Gadis berusia 21 tahun itu memang istimewa.

Dia merupakan atlet panahan dengan disabilitas rungu wicara.

Meski fisiknya mengalami keterbatasan, perempuan asal Desa Segaran, Kecamatan Gondanglegi, Kabupaten Malang itu berhasil mengukir prestasi.

Bidikannya nyaris selalu presisi.

Pantas saja dia kerap menjuarai berbagai kompetisi, baik tingkat daerah maupun internasional.

Pada 2017 misalnya, dalam setahun dia meraih juara tingkat regional, nasional, hingga internasional.

Untuk juara nasional diraih saat mengikuti kejuaraan jarak 30 meter beregu yang digelar oleh Perpani Jogjakarta.

Bintang meraih juara 3.

Kemudian juara 3 internasional untuk jarak 30 meter beregu standar bow putri yang digelar Perpani Jatim.

Tahun-tahun berikutnya juga masih kerap mendulang medali, baik tingkat kabupaten/kota, provinsi, dan nasional.

Sejak kecil, Bintang mengalami gangguan pendengaran dan bicara.

Kedua organ tersebut tidak berfungsi, sehingga dia masuk kategori disabilitas rungu wicara.

Kemampuan Bintang di olahraga panahan bukanlah hal yang mengagetkan, meski bukan dari keluarga atlet panahan.

Sejak tujuh tahun silam, ayahnya, Heri Prasetyo sudah memproyeksikan olahraga yang bisa ditekuni anaknya.

”Sejak awal SMP sudah menekuni panahan. Karena cocok, akhirnya berhasil dan mulai mengikuti lomba,” kata Heri Prasetyo yang mendampingi Bintang, kemarin.
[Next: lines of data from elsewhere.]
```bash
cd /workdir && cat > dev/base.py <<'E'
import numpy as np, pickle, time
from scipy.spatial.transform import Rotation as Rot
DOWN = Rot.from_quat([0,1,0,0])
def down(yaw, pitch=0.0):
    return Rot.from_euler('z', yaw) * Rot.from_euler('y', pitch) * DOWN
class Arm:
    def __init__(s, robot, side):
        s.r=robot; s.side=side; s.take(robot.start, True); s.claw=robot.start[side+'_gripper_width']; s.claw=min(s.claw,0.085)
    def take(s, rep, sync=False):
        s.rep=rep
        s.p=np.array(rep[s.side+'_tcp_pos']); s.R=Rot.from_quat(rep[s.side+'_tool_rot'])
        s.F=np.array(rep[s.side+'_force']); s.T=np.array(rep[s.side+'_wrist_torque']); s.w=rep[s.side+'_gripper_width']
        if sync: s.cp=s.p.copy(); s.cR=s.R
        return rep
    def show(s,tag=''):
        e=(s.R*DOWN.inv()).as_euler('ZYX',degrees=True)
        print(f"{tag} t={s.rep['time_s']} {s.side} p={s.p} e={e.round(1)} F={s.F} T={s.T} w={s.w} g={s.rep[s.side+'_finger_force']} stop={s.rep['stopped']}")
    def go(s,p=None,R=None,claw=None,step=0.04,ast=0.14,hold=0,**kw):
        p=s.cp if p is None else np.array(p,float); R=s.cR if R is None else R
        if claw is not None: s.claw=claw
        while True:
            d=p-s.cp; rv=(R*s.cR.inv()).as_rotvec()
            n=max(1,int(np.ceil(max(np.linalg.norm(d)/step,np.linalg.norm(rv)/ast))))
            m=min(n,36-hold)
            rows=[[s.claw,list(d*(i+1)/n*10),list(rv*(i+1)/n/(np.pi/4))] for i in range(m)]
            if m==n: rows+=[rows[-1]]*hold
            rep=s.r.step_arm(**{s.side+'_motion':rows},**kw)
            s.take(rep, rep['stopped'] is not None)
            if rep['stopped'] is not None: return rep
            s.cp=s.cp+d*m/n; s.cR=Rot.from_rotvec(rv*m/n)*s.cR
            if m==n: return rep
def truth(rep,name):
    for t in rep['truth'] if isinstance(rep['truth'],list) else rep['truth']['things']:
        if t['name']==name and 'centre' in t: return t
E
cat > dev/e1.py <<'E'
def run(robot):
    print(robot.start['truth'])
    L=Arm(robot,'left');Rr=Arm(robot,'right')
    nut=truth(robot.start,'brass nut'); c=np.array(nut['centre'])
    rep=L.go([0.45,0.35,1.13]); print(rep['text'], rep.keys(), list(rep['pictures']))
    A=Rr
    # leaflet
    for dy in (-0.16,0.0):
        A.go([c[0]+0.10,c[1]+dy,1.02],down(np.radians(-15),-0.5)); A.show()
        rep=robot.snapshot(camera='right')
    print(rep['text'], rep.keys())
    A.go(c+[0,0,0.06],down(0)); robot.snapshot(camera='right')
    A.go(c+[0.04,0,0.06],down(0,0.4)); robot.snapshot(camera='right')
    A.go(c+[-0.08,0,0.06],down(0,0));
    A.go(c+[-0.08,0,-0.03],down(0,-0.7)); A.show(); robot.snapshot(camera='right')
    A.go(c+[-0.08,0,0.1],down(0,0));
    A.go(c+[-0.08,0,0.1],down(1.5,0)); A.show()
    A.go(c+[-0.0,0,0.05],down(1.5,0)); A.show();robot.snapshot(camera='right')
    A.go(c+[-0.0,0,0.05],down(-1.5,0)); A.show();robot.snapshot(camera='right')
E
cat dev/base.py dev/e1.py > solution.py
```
Saat itu, menjelang Bintang masuk SMP, Heri mulai mencarikan olahraga yang tepat untuk penyandang rungu wicara.

Dia sadar, Bintang mengalami keterbatasan fisik, sehingga pendidikannya harus ditunjang prestasi non-akademis seperti panahan.

Gayung bersambut, Heri yang kala itu masih bekerja di Blitar bertemu dengan salah seorang temannya yang merupakan atlet dan pelatih olahraga panahan.

Akhirnya ia mencoba mengenalkan olahraga panahan itu kepada Bintang.

Tak mau melewatkan kesempatan, Bintang pun menerima tawaran ayahnya.

Enam bulan pertama, Bintang yang saat itu masih kelas satu SMP berlatih panahan tiap minggu.

Padahal lokasi latihannya terbilang jauh, yakni di Blitar.

Dengan demikian, setiap minggu sekali dia bolak-balik Malang-Blitar.

Lalu dia berlatih di Kabupaten Malang dengan didikan Joko Sutrisno.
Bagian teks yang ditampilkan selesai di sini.